The Town Talk Alexandria, Louisiana Monday, July 17, 1972 - Page 15
Fischer Takes Lead In 3rd Chess Game
by Jim Ward, Reykjavik, Iceland (UPI) — For a final 30 seconds Bobby Fischer towered over the chess board. Then he allowed himself a rare smile, collected his pencils and walked out of the room Sunday after one of the most dramatic days in world championship chess.
Minutes earlier world champion Boris Spassky of the Soviet Union had completed his 41st move and left the room, pensive and worried.
The third game in the 24-match world championship was adjourned with the 29-year-old American challenger in a commanding position. The match resumes at 5 p.m. (1 a.m. EDT) today.
U.S. grandmaster Robert Byrne looked up from a pocket chess board and said: “He (Spassky) is almost finished. I cannot see Bobby letting him slip out of the rope. He (Fischer) has the advantage of a pawn and is in a very strong attacking position.”
Most experts on hand gave Fischer a 70-30 chance of winning and reducing the 35-year-old Russian's 2-0 lead.
Immediately after the game Spassky jumped into a car with one of his seconds, grandmaster Nikolai Krogius, and left for their hotel to analyze the situation.
Until 90 minutes before the start of Sunday's third game Fischer kept the chess world guessing whether he would appear or continue his boycott in protest against television cameras, or “the evil eyes,” as he called them.
Only after the Icelandic organizers broke a $120,000 contract with Chester Fox Inc., a New York firm which had acquired all film and television rights, and moved the board into an adjoining table tennis room, did Fischer given in.
Hilmar Viggoson, treasurer of the Icelandic Chess Federation, said he did not know the implications of the breech of contract. ([The most important, and only “implication” that should have ever mattered to organizers was Fischer's boycott. “Under agreed rules of the match, [Fischer] had the right to object and to demand removal of the cameras if they disturbed him.” -Edmondson, USCF])
“We had to cancel a meeting with Mr. Fox but the matter will be straightened out later,” he said. “We heard a nasty rumor he will sue us for millions but let's see what happens.”
Fred Cramer, a U.S. Chess Federation vice president, said Fischer had been persuaded to appear because of the great number of cables he received from all over the world “begging him to sit down opposite Spassky.”
But if Fischer was emotionally upset he put it behind him the moment he sat down at the board. For a couple of minutes after Spassky had pushed forward his queen pawn, Fischer argued with Schmid over the presence of a hidden camera relaying moves to the world outside the room. Then he shrugged, cupped his hands under his chin and got on with the game.
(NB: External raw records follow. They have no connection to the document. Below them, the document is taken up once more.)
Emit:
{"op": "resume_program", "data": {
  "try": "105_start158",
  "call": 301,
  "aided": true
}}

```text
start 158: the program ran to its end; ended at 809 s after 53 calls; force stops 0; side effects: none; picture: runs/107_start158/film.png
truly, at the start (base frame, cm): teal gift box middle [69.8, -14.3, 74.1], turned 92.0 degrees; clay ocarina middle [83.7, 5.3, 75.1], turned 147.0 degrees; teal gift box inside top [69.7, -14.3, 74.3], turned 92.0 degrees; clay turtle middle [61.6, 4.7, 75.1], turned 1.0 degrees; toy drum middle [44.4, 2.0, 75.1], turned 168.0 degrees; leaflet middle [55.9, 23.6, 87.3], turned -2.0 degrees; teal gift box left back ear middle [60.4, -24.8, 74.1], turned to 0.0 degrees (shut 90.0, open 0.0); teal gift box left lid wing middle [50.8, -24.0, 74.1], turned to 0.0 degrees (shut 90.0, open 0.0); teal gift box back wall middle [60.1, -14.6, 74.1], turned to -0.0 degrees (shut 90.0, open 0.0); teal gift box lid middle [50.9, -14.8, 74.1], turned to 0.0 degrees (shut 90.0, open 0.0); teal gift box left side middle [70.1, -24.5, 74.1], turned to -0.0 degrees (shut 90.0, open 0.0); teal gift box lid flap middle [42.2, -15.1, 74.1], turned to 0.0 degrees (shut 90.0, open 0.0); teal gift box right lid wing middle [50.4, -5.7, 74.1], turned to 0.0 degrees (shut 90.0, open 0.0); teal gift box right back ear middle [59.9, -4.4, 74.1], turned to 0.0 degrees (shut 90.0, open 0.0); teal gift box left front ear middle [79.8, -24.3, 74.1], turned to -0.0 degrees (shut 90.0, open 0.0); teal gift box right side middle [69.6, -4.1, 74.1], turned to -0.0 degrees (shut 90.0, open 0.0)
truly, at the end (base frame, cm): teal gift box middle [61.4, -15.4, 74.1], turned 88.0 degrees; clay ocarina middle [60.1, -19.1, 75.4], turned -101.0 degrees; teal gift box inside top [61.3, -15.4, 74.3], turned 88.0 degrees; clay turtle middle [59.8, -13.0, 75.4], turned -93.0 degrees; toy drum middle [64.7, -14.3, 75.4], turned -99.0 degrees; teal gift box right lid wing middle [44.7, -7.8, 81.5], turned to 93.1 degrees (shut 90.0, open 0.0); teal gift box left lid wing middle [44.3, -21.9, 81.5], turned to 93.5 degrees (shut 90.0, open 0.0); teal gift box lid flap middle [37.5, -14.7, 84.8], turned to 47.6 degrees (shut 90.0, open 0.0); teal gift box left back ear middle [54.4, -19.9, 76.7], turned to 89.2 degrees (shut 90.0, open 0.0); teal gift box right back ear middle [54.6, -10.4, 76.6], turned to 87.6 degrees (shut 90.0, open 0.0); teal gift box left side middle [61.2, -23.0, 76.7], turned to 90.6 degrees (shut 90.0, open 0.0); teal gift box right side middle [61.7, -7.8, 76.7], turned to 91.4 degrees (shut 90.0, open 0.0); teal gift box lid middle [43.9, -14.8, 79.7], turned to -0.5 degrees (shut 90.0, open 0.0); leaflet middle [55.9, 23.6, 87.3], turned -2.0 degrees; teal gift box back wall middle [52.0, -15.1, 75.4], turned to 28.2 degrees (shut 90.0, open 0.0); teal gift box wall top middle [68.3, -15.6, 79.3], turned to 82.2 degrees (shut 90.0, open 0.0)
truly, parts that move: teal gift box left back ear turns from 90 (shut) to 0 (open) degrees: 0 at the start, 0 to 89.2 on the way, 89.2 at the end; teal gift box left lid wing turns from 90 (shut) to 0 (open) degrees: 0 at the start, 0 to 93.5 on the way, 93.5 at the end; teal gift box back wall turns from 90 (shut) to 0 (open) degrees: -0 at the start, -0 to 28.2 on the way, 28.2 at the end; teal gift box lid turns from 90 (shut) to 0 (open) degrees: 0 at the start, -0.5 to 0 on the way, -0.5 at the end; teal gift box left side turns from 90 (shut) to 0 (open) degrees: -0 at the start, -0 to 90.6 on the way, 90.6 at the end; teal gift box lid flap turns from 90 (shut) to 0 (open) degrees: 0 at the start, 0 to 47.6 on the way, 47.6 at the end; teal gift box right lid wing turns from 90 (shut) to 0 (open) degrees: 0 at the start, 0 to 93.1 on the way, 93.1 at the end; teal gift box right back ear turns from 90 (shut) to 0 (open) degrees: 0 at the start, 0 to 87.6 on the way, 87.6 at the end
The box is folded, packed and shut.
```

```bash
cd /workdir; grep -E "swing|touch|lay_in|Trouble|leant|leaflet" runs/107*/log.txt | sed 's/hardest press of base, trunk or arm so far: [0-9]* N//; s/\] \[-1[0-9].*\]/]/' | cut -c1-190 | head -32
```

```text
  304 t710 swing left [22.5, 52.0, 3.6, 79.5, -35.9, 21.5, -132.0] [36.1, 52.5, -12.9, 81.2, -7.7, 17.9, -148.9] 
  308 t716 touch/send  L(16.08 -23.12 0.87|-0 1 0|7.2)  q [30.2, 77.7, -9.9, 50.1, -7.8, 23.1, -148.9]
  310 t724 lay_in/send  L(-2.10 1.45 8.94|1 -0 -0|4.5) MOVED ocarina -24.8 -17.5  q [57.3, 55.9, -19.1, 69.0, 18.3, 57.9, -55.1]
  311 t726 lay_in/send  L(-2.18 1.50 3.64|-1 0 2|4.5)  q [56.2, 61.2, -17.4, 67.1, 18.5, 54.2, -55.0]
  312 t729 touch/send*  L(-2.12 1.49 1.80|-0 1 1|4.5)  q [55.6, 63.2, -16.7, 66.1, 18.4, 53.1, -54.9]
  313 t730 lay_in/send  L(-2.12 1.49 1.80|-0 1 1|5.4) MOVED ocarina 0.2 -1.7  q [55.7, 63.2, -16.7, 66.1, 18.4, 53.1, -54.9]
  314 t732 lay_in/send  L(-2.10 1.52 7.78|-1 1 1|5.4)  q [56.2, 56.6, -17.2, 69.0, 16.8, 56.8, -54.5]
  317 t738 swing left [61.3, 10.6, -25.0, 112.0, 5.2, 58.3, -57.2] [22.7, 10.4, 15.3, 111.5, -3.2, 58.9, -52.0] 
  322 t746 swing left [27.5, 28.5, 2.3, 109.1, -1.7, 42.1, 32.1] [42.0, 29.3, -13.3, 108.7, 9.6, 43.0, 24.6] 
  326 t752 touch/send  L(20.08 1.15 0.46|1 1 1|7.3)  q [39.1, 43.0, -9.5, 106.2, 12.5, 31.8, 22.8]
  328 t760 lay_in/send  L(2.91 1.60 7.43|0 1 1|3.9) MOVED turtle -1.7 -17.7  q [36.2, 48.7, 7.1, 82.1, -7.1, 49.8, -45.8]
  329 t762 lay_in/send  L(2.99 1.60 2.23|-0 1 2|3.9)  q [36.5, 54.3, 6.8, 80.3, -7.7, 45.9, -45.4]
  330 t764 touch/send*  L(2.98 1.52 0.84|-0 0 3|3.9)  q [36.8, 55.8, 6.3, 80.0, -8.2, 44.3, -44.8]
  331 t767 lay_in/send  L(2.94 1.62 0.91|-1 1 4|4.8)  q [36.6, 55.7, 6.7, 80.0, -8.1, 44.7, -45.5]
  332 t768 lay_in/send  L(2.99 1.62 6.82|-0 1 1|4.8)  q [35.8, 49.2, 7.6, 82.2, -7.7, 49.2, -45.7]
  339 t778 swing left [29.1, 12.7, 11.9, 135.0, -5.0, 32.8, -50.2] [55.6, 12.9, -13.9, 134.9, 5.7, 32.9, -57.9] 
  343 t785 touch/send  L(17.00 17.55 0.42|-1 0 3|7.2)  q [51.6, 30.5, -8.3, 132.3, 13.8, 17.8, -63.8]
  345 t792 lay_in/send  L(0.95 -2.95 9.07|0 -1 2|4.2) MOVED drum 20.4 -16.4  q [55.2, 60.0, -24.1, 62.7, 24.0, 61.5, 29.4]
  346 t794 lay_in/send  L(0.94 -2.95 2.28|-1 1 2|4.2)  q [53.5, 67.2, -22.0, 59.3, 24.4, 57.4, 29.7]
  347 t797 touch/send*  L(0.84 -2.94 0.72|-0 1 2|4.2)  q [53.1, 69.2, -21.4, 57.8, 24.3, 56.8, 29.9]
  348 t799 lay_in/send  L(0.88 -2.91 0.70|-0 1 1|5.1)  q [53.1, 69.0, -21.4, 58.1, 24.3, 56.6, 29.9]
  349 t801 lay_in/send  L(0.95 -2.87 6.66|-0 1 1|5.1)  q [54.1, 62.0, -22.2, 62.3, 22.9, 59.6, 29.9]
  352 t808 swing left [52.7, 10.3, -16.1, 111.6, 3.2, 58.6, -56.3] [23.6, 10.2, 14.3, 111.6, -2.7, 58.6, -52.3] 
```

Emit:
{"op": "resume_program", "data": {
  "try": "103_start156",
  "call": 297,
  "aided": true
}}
In the big hall outside the secluded room a crowd of 1,500 followed the match on a vast screen. Other fans munched hot dogs and ice cream in the cafeteria with their eyes on the closed-circuit screen.
Fischer, appearing in his first world championship playoff, was the first to leave the middle of the road. His 11th move, moving a knight instead of a pawn, brought comments like “suicide” from grand and international masters in the audience who had not expected this variation of the Benoni opening.
Spassky, apparently caught by surprise, spent almost 15 minutes in deep meditation. Fischer kept pressing forward and after a rapid exchange of pieces starting with the 31st move, he came out on top with six pawns to Spassky's five.
Spassky could have sealed his 41st move but spent almost 20 minutes before he moved his queen. Fischer grabbed his pencil, after another tense pause, scribbled his move and handed it to Schmid, who sealed it. Then Fischer rose, stood over the board for a while and strolled from the room.